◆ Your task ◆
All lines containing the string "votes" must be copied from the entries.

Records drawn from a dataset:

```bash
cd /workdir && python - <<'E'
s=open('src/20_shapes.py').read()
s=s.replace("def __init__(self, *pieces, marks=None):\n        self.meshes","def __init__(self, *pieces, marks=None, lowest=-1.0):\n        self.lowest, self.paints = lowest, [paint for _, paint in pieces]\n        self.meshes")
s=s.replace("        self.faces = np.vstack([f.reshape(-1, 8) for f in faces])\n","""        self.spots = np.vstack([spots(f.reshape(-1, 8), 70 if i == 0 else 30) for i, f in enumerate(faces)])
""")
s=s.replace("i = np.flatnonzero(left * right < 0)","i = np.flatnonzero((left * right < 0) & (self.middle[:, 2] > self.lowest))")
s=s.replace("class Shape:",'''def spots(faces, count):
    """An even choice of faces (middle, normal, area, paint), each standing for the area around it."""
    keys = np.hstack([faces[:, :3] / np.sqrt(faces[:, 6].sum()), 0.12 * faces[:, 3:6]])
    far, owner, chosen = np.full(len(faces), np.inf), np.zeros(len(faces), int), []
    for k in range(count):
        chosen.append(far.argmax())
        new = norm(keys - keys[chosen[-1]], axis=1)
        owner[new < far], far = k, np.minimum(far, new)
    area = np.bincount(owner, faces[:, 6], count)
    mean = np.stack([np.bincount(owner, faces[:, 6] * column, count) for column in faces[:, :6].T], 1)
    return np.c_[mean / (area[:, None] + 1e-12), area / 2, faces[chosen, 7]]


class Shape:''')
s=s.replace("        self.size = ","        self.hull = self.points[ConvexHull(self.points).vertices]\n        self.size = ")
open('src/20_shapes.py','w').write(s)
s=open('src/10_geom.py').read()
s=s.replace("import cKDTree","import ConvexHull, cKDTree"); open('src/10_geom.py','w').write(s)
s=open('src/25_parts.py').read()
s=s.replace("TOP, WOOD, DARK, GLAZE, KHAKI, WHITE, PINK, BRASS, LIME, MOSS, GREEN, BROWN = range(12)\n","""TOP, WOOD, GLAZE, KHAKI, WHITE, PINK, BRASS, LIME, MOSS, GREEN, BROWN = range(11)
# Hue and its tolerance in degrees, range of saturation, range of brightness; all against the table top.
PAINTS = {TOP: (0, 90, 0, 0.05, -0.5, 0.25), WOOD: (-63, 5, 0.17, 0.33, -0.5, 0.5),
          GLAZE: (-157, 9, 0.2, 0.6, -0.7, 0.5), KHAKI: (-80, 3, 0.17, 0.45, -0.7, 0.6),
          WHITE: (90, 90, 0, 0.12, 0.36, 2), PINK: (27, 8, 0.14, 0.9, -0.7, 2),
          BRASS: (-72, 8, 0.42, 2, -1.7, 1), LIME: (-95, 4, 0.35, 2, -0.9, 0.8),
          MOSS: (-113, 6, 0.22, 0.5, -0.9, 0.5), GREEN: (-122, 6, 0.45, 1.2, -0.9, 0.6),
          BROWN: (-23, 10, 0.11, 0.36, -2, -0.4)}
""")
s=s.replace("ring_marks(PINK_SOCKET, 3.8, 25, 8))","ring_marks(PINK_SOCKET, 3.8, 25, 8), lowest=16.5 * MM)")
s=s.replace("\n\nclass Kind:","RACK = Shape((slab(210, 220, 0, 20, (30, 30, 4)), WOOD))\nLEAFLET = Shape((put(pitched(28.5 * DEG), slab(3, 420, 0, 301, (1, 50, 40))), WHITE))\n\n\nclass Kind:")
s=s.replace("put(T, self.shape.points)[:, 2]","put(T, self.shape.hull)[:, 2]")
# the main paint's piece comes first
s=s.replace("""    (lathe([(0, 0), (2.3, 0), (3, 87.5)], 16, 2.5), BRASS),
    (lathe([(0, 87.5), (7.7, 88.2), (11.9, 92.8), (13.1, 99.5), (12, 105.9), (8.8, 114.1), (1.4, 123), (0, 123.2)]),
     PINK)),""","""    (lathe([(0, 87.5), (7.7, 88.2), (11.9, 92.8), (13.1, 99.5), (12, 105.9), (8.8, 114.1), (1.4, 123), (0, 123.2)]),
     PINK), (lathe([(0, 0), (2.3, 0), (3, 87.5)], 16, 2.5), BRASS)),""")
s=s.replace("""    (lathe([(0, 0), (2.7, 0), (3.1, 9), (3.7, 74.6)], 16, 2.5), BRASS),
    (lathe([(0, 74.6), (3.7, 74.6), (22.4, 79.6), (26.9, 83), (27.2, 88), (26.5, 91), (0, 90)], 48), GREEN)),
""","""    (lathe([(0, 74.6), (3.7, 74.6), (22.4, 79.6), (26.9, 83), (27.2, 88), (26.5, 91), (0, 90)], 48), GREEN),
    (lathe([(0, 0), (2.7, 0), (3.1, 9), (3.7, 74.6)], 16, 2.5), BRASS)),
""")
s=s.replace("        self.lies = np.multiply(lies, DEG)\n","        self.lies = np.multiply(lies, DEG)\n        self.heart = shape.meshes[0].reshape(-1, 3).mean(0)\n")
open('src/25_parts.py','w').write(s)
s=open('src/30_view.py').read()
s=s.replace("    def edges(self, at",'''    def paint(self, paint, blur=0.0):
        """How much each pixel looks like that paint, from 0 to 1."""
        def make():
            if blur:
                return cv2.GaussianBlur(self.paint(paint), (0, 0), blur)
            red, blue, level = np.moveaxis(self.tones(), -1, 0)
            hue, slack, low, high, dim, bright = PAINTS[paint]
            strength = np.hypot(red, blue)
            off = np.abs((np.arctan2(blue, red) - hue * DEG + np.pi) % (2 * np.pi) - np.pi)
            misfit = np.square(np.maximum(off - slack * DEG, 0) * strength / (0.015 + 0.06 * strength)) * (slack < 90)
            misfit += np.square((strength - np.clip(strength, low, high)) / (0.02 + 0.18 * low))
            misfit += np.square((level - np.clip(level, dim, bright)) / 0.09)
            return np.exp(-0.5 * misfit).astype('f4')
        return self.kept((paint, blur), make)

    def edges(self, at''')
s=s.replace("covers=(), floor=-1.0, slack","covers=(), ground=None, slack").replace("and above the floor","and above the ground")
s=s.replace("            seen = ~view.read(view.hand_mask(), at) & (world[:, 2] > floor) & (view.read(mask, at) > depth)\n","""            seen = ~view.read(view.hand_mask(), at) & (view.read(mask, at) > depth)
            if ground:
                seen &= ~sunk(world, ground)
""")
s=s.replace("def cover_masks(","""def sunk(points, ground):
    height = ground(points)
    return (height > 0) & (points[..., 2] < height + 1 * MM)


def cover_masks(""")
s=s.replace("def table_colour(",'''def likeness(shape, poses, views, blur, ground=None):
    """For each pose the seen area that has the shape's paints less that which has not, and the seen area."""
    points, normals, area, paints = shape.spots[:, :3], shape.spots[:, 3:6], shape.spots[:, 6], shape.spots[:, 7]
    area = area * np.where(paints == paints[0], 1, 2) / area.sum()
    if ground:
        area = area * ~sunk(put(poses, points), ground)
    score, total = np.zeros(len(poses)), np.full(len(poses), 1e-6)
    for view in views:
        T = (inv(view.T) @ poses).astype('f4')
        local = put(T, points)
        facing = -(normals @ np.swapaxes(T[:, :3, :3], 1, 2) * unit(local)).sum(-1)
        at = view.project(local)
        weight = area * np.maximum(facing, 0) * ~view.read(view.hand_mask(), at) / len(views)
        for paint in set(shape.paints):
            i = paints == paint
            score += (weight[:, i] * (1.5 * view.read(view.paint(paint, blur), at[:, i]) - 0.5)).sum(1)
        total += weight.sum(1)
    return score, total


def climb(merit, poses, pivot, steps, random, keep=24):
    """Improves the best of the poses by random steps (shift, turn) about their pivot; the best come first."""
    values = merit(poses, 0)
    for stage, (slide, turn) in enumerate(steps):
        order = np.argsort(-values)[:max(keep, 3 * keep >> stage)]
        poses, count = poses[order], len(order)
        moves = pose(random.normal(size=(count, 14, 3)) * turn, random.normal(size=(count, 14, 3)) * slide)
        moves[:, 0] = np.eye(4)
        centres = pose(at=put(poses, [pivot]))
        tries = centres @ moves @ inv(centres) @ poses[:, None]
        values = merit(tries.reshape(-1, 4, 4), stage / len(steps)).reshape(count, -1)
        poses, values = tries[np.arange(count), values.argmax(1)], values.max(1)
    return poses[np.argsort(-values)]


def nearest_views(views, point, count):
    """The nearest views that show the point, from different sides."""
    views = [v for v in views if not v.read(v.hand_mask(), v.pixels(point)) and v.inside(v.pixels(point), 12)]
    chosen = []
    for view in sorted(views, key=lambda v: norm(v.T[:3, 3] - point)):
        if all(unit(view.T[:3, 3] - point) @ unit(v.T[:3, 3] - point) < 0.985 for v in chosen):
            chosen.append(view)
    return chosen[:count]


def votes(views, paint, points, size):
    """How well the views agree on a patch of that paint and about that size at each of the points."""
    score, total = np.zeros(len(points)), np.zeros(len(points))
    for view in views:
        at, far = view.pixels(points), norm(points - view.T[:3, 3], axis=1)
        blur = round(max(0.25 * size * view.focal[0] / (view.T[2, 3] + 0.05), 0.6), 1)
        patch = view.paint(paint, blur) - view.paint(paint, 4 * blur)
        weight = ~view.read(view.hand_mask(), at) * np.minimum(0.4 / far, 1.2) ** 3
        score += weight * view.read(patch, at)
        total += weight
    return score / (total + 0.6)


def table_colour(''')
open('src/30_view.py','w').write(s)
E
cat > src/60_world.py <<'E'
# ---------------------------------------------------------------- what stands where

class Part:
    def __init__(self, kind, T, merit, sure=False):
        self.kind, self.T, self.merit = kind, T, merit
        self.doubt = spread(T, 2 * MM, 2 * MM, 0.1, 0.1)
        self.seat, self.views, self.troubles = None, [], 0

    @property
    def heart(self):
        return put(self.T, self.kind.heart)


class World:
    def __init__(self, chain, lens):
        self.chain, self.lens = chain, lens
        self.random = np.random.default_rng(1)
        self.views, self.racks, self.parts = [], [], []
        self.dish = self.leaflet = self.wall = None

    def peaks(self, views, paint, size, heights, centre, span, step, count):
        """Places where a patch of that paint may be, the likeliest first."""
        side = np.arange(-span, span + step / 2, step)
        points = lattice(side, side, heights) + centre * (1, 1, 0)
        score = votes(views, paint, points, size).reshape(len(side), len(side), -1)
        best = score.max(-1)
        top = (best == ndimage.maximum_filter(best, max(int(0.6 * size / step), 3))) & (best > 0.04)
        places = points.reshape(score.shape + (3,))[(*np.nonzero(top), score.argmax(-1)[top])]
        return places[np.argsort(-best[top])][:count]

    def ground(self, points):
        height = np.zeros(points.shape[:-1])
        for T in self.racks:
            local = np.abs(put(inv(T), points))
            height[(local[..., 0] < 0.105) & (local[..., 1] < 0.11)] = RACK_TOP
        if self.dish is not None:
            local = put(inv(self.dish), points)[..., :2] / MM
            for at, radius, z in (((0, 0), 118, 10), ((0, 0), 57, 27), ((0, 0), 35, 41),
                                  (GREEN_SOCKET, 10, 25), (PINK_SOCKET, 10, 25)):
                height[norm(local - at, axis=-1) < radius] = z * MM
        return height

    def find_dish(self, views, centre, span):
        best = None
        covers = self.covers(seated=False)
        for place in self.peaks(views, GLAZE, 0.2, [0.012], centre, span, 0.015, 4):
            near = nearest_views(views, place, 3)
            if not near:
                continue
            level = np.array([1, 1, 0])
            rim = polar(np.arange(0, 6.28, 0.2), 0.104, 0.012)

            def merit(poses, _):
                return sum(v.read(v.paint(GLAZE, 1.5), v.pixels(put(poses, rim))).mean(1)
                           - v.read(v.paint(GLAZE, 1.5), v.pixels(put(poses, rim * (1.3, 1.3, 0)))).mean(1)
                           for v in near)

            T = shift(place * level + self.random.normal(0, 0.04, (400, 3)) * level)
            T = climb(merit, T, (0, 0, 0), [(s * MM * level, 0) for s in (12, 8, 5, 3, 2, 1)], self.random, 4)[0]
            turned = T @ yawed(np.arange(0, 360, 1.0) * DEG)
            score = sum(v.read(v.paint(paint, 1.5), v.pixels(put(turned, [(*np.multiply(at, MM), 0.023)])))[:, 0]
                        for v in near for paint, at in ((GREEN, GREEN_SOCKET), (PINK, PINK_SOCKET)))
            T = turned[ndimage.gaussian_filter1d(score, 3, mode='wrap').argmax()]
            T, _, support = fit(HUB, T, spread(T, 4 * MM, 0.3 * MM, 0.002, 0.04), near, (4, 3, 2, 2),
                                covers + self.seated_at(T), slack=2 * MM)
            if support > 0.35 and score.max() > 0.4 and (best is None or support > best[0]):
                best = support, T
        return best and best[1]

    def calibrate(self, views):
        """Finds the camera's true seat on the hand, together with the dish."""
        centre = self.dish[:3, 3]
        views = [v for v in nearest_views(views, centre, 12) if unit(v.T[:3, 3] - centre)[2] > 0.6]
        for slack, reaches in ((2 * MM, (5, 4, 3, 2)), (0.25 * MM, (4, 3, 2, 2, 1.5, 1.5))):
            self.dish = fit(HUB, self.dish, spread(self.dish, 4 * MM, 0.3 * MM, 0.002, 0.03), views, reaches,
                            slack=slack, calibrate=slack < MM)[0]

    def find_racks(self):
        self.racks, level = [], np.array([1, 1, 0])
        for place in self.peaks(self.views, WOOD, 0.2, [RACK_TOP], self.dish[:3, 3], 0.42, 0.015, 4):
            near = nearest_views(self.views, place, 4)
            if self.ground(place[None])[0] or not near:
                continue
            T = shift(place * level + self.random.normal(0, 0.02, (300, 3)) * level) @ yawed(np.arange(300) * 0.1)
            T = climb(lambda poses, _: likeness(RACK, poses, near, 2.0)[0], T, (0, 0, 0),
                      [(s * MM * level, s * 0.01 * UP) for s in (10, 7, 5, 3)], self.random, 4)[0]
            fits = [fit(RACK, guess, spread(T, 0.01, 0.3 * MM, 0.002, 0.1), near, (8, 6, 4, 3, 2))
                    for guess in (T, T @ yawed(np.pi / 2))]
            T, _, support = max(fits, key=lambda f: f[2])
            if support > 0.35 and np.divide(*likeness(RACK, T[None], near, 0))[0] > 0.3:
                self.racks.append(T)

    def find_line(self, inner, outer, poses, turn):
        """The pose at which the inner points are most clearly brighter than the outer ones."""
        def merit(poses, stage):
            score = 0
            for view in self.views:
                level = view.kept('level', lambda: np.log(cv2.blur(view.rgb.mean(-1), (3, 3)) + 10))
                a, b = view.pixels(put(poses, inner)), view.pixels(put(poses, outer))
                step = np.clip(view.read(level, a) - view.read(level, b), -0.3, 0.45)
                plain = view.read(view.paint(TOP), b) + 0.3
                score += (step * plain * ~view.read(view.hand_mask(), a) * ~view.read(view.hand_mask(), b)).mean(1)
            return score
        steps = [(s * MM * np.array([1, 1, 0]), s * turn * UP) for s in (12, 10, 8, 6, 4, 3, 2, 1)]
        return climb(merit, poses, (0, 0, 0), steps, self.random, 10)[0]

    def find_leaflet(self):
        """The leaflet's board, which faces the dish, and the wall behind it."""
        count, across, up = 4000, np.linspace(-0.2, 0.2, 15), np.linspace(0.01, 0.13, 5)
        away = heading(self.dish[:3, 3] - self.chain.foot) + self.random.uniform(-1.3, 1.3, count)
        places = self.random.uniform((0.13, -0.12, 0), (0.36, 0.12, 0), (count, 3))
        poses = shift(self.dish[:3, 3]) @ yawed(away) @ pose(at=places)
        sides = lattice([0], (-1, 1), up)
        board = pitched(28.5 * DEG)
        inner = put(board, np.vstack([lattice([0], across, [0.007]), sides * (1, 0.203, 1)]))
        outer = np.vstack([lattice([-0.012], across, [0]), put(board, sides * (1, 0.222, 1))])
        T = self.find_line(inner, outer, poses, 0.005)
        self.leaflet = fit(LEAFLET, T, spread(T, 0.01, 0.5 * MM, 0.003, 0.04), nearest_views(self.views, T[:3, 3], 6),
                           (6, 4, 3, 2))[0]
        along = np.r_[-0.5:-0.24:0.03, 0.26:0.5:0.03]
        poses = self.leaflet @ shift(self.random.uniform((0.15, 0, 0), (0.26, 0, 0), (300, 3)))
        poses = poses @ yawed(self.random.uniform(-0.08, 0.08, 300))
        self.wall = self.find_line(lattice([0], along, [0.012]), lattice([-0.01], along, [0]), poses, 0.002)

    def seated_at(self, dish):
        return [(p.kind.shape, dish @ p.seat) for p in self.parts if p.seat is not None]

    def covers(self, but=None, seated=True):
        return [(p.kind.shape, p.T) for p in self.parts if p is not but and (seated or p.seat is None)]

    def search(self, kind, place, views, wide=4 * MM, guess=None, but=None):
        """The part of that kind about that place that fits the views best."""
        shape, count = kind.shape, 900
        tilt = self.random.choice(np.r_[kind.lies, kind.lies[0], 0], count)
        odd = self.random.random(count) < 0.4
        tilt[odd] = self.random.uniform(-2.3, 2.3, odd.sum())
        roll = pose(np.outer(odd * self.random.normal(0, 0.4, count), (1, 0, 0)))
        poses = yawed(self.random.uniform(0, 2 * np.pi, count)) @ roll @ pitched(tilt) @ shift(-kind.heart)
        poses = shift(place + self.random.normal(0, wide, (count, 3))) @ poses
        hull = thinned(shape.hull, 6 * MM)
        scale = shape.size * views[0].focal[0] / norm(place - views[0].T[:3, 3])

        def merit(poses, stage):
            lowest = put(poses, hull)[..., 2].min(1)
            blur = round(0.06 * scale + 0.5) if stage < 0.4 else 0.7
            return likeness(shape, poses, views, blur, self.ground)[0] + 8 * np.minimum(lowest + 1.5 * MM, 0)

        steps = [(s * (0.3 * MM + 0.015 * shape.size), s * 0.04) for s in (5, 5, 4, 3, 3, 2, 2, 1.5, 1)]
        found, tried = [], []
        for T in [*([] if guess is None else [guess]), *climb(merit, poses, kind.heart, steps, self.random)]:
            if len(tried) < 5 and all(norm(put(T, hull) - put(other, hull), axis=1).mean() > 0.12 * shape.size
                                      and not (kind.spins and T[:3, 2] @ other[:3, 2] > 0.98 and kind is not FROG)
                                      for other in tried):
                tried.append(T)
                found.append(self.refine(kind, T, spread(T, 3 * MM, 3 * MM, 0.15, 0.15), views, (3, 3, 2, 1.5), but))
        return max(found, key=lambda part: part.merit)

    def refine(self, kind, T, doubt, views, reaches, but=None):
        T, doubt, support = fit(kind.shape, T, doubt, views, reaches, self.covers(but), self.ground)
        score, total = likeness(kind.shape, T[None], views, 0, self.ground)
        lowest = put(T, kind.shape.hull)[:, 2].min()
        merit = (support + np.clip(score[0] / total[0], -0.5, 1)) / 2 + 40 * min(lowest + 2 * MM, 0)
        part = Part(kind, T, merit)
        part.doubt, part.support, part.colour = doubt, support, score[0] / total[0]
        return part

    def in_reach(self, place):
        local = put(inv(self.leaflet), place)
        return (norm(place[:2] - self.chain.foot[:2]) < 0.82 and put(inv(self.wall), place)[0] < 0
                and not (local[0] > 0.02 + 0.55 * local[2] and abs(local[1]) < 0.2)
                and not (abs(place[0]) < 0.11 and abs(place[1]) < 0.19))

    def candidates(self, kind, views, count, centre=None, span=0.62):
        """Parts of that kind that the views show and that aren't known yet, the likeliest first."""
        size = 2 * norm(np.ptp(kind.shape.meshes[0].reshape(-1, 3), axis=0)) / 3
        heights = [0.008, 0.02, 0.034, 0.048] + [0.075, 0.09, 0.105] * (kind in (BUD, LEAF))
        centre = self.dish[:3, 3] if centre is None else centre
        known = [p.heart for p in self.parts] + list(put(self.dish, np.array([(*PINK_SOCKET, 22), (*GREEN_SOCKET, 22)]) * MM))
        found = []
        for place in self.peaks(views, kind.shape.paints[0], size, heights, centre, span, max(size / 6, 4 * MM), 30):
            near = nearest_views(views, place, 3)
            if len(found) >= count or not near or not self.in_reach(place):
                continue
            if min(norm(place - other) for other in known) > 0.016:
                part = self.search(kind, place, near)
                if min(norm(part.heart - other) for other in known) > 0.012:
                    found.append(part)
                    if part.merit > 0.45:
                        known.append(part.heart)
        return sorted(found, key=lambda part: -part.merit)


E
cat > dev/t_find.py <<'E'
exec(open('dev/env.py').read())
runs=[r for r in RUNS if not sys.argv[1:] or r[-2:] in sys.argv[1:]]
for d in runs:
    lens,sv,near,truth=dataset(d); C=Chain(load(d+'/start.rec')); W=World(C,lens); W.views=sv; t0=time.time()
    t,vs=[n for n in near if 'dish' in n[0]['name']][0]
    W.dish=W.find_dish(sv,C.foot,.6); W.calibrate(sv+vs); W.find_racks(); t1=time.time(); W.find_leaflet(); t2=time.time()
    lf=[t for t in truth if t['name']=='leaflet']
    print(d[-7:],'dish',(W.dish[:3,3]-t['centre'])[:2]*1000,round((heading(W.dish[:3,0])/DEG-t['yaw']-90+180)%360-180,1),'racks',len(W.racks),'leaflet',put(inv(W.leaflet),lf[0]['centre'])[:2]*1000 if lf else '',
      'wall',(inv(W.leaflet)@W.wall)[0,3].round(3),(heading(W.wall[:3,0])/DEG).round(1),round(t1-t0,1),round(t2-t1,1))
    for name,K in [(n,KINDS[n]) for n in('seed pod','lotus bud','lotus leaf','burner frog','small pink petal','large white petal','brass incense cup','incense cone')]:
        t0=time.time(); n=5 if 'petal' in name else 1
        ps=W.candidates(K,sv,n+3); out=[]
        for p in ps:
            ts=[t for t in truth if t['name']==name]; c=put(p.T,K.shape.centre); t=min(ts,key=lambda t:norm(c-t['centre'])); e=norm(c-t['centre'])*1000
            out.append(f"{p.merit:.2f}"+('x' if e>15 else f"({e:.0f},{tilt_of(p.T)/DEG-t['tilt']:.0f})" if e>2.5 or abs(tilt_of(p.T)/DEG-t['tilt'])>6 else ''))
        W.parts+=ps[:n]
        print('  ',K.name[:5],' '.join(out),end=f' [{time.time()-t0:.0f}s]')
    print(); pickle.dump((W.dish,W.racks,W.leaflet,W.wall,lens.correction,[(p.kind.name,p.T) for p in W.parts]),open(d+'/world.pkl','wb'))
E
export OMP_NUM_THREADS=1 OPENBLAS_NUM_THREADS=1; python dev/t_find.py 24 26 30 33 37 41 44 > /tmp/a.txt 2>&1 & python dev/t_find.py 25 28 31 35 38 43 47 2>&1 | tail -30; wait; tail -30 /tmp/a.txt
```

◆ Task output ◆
def votes(views, paint, points, size):
        score = votes(views, paint, points, size).reshape(len(side), len(side), -1)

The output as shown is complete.